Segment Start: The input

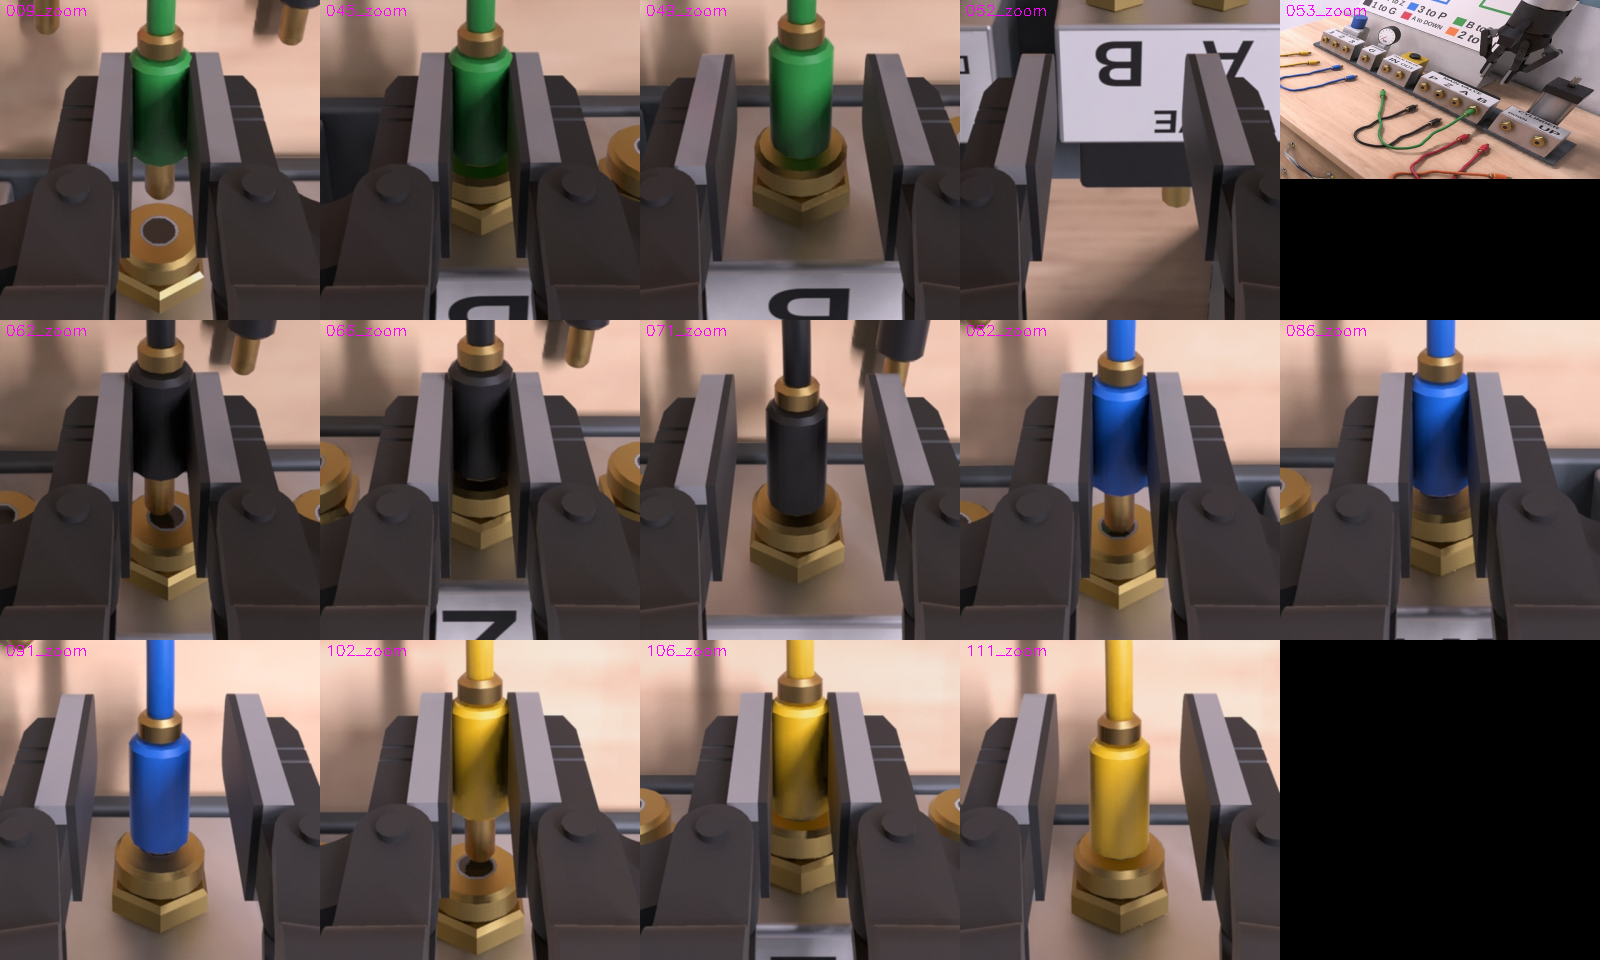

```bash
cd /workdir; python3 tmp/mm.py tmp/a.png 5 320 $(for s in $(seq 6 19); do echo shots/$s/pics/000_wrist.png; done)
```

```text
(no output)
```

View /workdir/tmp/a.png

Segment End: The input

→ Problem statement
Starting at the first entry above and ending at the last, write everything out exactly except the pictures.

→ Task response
```bash
cd /workdir; python3 tmp/mm.py tmp/a.png 5 320 $(for s in $(seq 6 19); do echo shots/$s/pics/000_wrist.png; done)
```

```text
(no output)
```

View /workdir/tmp/a.png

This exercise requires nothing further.